Alex: It was my first, as well! I received that and The Seventh Seal for Christmas, and my money has been slowly dwindling away ever since…
I’ve always loved film. I remember 2 situations in which I was duly impressed. In the mid 60’s the local PBS station ran a Japanese film every sunday-mostly Kurosawa. I hate to think now what the quality of those prints were. The second was seeing The Conformist in a theater on it’s initial release. I had to go back the next night to see it again. The current DVD release does scant justice to the look of the film.
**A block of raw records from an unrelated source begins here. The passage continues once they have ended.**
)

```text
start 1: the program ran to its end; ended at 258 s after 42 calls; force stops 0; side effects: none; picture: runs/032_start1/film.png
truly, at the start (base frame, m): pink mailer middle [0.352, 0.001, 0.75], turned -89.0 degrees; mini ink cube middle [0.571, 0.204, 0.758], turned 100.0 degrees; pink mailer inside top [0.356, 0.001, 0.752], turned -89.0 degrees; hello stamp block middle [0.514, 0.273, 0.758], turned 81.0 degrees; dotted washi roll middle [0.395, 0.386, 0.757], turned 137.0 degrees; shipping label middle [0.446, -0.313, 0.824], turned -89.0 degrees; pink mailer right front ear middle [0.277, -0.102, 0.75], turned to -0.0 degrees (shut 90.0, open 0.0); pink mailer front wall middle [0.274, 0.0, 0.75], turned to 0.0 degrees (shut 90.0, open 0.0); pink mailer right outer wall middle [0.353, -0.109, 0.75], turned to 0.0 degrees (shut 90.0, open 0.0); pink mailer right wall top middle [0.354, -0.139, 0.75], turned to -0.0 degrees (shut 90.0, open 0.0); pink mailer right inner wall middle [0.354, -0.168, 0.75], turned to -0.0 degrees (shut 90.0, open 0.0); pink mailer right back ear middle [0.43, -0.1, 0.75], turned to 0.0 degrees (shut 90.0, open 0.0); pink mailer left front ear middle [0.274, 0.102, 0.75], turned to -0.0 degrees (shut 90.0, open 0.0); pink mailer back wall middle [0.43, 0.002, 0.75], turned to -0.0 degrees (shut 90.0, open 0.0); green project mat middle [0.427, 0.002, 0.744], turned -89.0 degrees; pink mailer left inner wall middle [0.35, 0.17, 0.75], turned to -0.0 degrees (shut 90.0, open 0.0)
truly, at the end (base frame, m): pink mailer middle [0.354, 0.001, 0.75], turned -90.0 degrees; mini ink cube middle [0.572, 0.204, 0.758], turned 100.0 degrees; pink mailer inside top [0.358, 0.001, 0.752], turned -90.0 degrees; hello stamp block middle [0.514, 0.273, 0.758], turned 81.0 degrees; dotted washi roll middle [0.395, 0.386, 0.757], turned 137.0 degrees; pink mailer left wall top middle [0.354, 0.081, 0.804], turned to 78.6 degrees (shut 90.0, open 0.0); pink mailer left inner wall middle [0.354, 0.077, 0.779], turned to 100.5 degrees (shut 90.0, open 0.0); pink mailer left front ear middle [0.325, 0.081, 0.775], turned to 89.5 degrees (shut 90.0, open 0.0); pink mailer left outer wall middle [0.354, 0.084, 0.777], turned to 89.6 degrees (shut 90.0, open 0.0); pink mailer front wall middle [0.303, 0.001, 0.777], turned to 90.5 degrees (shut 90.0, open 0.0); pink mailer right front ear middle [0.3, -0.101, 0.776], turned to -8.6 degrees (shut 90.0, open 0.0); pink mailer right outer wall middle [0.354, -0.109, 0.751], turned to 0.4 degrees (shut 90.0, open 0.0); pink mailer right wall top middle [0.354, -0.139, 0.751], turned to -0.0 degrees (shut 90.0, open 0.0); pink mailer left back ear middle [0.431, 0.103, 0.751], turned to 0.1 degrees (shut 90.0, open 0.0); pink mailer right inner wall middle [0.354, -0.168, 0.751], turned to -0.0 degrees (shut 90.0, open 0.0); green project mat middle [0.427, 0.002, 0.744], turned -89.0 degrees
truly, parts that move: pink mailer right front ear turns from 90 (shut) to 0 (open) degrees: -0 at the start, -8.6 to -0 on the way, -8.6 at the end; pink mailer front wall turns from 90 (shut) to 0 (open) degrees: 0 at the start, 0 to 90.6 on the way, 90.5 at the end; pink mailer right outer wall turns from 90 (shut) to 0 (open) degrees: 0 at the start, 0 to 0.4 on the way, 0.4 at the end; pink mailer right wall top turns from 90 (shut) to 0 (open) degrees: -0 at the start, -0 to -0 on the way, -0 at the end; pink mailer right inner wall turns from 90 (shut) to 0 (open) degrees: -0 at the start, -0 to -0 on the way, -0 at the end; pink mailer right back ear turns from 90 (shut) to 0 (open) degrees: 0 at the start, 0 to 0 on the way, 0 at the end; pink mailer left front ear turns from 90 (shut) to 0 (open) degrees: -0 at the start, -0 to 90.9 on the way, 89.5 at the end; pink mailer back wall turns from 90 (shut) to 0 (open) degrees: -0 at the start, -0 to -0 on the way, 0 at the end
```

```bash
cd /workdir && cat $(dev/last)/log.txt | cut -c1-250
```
L’Avventura. I saw it when it came out in the US. It felt so slow and teasing and relentlessly uneventful until the very end when Monica Vitti silently forgives her lover. The emotion of that ending was overwhelming and a complete surprise. I went to see it again the next day to repeat the experience.
Hidden Fortress. I saw it on an old VHS from the library when I was ten, and it blew my mind.
Robert Jahnke III
I grew up with two of my uncles taking to movies very often. and my love of them started with those trips around town on a Saturday hitting this or that theatre.
But it wasn’t until i saw Legend when i was 17 that it hit me that there was more going on than just the actors playing a role and telling a story.
That film visually blew me away. That got me turned on to NEEDING to see other Ridley Scott films. And then similar films and on and on.
I am interested in hearing what film or films may have made you into the fan/fanatic you are.